问题描述:

I'm trying to test a Bash script which copies files individually and does some stuff to each file. It is meant to be resumable, so I'd like to make sure to test this properly. What is an elegant solution to kill or otherwise abort the script which does the copying from the test script, making sure it does not have time to copy and process all the files?

I have the PID of the child process, I can change the source code of both scripts, and I can create arbitrarily large files to test on.

Clarification: I start the script in the background with &, get the PID as $!, then I have a loop which checks that there is at least one file in the target directory (the test script copies three files). At that point I run kill -9 $PID, but the process is not interrupted - The files are copied successfully. This happens even if the files are big enough that creating them (with dd and /dev/urandom) takes a couple seconds.

Could it be that the files are only visible to the shell when cp has finished? It would be a bit strange, but it would explain why the kill command is too late.

Also, the idea is not to test resuming the same process, but cutting off the first process (simulate a system crash) and resuming with another invocation.

网友答案:

Send a KILL signal to the child process:

kill -KILL $childpid
网友答案:

You can try an play the timing game by using large files and sleeps. You may have an issue with the repeatability of the test.

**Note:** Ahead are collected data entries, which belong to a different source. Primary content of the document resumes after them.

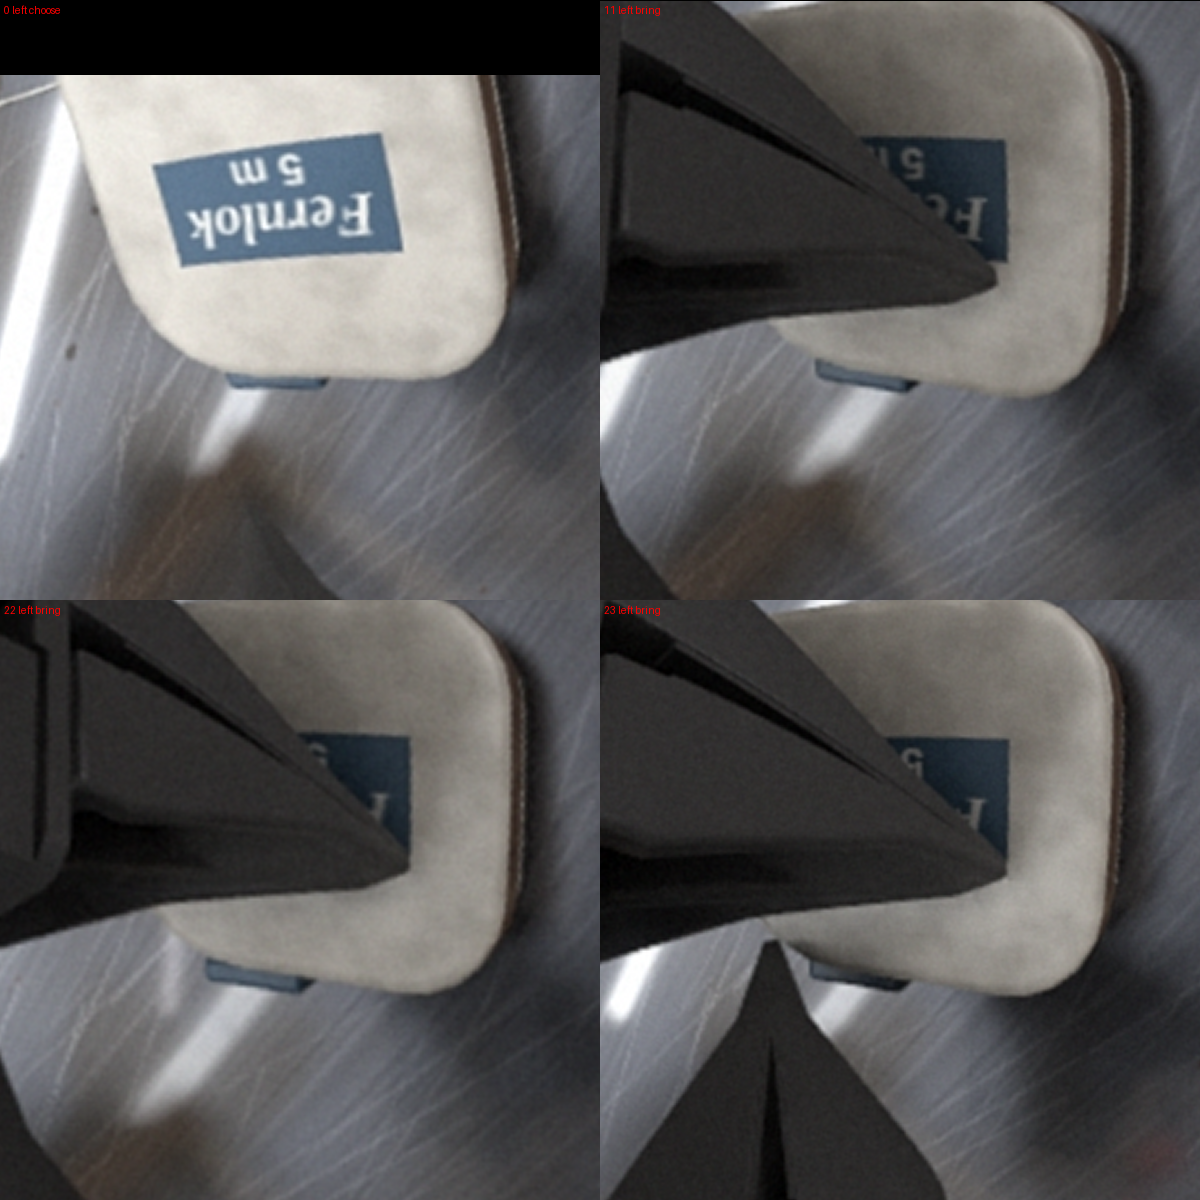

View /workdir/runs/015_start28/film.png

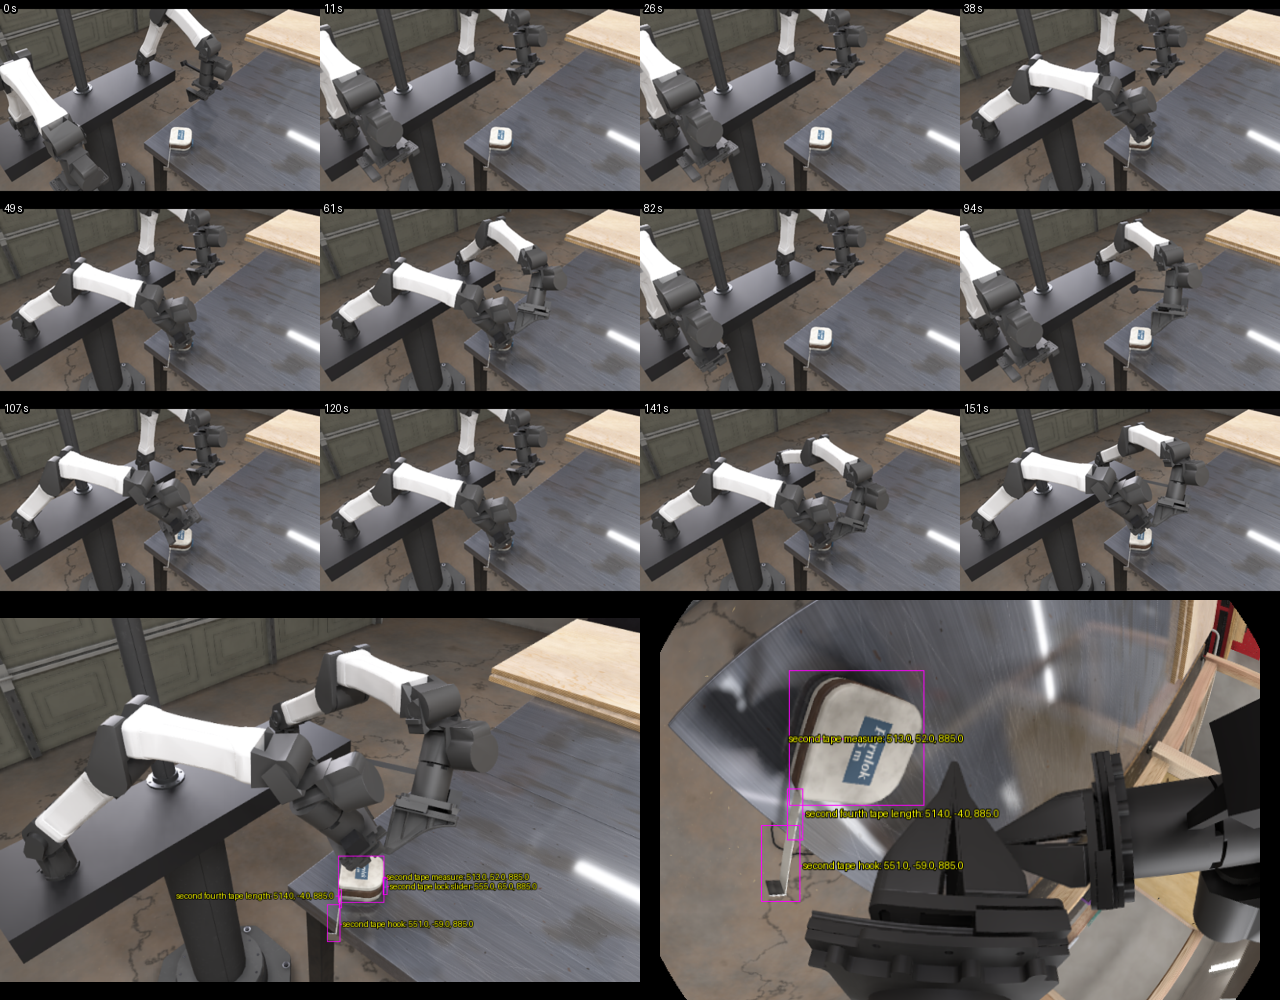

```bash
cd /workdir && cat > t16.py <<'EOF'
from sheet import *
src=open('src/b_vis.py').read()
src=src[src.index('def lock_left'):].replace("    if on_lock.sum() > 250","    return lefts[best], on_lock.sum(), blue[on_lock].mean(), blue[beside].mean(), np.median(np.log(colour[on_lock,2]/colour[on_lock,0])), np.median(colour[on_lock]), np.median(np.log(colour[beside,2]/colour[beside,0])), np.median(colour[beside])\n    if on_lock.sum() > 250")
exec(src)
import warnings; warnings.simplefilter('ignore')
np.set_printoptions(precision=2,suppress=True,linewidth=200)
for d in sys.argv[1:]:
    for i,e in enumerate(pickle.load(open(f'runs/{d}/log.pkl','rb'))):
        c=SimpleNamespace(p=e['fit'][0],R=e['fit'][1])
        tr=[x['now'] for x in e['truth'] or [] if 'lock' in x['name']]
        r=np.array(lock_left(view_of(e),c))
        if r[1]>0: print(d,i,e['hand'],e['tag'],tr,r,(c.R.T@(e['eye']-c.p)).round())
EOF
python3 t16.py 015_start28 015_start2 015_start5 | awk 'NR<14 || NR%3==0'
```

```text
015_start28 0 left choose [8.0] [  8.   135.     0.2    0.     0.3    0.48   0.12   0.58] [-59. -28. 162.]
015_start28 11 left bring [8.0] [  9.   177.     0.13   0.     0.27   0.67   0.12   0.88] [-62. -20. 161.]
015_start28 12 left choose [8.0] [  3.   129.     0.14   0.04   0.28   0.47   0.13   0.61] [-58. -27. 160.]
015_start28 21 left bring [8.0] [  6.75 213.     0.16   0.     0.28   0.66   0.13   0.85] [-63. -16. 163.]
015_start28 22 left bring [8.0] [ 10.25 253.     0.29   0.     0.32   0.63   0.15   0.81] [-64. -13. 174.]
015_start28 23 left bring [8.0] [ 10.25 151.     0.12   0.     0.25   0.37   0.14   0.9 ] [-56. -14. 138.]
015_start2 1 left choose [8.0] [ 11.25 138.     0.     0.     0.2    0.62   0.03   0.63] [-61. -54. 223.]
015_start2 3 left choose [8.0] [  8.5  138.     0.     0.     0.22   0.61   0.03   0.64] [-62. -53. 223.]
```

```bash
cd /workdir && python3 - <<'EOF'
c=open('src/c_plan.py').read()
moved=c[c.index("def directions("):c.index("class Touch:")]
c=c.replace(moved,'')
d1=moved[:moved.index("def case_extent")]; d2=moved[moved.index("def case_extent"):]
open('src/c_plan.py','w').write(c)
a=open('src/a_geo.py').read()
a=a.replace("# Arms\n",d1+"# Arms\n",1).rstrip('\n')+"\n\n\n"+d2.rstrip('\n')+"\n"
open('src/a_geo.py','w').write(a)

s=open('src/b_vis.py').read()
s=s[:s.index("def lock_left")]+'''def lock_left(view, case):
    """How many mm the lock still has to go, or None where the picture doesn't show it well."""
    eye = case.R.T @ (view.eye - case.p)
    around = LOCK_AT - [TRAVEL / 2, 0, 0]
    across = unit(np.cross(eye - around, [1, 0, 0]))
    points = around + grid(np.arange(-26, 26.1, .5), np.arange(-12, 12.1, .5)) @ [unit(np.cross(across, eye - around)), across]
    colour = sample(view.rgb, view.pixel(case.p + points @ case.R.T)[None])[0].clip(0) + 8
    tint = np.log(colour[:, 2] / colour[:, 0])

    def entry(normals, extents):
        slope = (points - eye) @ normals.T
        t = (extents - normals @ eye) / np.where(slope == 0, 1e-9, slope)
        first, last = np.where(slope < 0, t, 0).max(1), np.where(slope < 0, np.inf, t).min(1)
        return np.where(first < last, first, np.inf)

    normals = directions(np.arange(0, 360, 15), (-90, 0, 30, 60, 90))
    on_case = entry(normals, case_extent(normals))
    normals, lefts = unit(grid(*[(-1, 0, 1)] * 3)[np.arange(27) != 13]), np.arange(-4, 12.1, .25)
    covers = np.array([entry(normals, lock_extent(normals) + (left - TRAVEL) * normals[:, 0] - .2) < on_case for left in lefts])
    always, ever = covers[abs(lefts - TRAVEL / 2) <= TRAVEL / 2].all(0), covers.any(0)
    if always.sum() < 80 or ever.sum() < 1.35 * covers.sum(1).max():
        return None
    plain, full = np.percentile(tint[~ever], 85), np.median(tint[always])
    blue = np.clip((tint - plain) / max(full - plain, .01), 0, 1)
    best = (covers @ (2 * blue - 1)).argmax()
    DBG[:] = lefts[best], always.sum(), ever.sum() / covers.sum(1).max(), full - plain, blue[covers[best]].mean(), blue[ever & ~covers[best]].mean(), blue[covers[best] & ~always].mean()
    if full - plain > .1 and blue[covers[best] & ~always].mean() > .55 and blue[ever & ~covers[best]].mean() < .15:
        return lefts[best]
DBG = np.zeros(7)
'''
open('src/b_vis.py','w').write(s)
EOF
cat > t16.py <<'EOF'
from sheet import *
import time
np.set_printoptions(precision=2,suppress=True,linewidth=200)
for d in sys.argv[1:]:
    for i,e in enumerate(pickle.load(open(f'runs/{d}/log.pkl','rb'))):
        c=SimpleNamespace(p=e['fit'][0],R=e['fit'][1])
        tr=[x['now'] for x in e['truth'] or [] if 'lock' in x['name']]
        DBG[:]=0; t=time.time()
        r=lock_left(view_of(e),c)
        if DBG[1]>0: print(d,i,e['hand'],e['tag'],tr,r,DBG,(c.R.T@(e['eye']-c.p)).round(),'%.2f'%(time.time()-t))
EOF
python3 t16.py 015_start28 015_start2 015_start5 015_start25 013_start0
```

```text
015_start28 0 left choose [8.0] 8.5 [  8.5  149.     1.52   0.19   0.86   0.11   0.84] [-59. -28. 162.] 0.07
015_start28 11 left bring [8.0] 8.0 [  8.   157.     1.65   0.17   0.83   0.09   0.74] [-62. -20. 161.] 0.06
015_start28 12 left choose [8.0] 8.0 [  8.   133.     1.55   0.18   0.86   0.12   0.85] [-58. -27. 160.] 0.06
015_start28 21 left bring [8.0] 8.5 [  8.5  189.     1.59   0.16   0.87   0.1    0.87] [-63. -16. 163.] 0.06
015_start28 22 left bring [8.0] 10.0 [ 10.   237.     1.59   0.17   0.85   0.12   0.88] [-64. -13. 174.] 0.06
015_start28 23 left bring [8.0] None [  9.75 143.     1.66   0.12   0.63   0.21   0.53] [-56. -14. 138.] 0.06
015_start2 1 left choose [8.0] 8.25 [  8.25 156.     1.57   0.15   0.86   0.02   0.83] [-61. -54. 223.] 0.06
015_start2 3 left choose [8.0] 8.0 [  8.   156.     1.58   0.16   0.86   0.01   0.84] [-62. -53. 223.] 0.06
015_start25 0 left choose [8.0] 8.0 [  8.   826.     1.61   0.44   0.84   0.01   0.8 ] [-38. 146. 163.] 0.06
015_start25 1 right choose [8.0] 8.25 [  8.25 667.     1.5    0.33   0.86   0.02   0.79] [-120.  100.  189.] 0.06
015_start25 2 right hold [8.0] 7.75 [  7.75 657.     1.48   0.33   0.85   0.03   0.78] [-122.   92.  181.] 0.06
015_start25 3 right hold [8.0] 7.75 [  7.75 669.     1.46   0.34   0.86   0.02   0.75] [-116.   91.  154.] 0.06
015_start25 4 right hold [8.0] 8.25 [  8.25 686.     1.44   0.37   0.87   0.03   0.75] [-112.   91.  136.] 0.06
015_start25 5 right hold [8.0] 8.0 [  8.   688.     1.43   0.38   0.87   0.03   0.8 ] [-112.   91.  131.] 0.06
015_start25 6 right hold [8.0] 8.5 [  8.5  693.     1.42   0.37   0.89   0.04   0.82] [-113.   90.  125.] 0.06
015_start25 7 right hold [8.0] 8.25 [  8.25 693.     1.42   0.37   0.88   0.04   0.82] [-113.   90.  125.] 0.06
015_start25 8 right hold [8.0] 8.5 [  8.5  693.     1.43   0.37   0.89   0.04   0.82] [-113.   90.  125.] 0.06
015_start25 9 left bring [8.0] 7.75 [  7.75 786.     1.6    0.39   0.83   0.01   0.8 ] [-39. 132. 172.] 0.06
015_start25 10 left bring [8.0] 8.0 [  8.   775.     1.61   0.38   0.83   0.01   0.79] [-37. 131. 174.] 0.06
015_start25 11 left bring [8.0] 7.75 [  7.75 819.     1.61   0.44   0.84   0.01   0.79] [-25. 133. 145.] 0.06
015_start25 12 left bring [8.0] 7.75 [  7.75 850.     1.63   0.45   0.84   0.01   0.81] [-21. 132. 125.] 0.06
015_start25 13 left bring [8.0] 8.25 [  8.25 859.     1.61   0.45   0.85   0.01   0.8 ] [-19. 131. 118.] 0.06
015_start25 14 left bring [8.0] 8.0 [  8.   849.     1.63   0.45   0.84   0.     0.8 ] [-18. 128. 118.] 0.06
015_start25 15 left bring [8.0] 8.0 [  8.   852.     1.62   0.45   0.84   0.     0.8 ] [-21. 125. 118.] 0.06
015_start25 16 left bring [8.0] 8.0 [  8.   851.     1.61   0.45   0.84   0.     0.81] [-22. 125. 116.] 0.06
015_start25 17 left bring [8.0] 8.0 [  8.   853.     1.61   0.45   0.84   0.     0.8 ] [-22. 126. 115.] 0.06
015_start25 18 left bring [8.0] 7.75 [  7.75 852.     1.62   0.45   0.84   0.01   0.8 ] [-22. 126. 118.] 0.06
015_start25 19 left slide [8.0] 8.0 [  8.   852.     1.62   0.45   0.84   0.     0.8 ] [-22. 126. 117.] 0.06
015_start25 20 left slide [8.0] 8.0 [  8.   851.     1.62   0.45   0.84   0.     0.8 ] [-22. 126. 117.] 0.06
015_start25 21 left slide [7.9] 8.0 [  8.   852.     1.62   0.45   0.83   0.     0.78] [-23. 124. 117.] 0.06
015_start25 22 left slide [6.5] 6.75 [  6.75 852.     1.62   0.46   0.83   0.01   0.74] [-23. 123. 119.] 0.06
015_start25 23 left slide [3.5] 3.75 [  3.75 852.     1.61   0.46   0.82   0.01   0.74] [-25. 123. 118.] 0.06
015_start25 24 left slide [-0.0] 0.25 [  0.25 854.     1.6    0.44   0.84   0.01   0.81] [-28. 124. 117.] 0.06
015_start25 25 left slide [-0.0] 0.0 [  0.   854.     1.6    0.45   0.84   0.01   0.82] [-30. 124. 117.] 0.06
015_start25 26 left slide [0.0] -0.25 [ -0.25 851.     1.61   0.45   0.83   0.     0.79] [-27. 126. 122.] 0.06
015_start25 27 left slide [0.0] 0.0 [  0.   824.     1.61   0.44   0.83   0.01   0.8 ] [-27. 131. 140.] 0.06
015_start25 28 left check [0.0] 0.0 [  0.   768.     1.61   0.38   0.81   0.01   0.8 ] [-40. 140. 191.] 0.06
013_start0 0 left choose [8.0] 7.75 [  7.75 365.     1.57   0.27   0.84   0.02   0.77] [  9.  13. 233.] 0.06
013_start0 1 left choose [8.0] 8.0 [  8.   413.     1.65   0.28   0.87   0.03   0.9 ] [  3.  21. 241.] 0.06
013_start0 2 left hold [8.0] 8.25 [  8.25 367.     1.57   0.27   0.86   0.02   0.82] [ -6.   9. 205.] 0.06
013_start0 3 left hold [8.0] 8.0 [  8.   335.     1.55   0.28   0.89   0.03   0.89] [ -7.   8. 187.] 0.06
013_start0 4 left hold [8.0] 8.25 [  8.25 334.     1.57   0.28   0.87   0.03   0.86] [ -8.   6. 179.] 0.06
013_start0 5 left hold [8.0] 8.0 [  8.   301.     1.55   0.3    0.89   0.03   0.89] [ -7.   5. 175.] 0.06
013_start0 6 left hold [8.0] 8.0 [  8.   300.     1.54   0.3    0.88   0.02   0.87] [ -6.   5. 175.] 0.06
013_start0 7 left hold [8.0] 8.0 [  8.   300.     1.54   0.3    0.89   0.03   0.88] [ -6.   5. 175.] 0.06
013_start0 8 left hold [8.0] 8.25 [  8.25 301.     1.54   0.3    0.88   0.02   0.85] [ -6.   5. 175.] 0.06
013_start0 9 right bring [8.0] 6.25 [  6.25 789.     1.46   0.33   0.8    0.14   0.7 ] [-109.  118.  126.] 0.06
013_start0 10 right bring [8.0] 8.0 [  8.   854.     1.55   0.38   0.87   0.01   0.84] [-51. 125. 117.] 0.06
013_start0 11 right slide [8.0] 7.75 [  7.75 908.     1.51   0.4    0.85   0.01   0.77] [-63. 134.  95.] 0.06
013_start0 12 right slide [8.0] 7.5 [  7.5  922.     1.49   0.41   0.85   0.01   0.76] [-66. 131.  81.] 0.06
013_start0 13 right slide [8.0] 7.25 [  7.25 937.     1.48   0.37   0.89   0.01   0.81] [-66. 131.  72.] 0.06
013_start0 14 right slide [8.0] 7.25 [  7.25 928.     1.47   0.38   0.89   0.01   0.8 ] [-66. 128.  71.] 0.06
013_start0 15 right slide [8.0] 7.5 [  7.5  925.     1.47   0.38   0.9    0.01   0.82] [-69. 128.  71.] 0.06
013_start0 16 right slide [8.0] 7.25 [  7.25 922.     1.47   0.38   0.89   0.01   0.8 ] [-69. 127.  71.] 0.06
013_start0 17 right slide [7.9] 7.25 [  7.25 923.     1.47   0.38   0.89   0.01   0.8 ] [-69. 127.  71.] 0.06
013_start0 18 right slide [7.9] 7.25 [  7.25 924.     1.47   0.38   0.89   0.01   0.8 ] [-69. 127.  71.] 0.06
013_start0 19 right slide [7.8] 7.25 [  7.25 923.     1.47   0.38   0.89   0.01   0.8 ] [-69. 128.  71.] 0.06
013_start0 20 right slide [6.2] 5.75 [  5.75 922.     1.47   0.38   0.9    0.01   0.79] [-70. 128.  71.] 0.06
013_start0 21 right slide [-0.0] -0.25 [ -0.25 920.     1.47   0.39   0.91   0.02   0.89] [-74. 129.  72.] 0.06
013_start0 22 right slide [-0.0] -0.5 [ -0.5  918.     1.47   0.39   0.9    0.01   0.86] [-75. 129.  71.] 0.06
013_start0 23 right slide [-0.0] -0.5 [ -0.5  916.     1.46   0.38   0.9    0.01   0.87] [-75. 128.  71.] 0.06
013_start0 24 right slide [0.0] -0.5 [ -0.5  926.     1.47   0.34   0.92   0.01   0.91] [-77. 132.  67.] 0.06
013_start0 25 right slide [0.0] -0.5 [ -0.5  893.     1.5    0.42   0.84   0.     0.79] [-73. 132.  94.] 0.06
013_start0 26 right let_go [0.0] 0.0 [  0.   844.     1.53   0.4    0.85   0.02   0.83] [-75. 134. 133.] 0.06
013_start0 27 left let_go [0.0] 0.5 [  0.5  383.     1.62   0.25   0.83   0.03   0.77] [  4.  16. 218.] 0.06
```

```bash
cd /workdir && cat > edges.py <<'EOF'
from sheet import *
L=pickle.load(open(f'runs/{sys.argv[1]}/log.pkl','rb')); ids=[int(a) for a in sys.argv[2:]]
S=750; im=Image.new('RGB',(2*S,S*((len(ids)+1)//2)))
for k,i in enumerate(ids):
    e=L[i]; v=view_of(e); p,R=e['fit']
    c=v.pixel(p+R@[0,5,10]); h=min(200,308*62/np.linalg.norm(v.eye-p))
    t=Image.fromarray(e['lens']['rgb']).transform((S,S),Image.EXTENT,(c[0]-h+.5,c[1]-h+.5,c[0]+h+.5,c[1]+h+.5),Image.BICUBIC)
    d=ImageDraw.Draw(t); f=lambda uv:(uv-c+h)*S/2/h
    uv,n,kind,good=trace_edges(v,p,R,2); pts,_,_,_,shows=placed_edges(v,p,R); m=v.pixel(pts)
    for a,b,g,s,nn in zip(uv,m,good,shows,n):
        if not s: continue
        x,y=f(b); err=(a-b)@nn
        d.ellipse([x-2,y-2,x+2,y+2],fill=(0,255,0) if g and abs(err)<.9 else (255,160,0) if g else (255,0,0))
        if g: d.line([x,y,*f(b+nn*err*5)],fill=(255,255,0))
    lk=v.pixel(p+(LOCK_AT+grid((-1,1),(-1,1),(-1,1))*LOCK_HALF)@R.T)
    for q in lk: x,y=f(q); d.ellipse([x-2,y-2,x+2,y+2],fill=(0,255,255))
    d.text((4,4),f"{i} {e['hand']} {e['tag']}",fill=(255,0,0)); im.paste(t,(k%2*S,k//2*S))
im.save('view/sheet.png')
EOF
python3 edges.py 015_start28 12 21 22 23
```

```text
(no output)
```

You can add throttling code to the script your testing and then just throttle it all the way down. You can do throttling code by passing in a value which is:

  • a sleep value for sleeping in the loop
  • the number of files to process
  • the number of seconds after which the script will die
  • a nice value to execute the script at

Some of these may work better or worse from a testing point of view. nice'ing may get you variable results, as will setting up a background process to kill your script after N seconds. You can also try more than one of these at the same time which may give you the control you want. For example, accepting both a sleep value and the kill seconds could give you fine grained throttling control.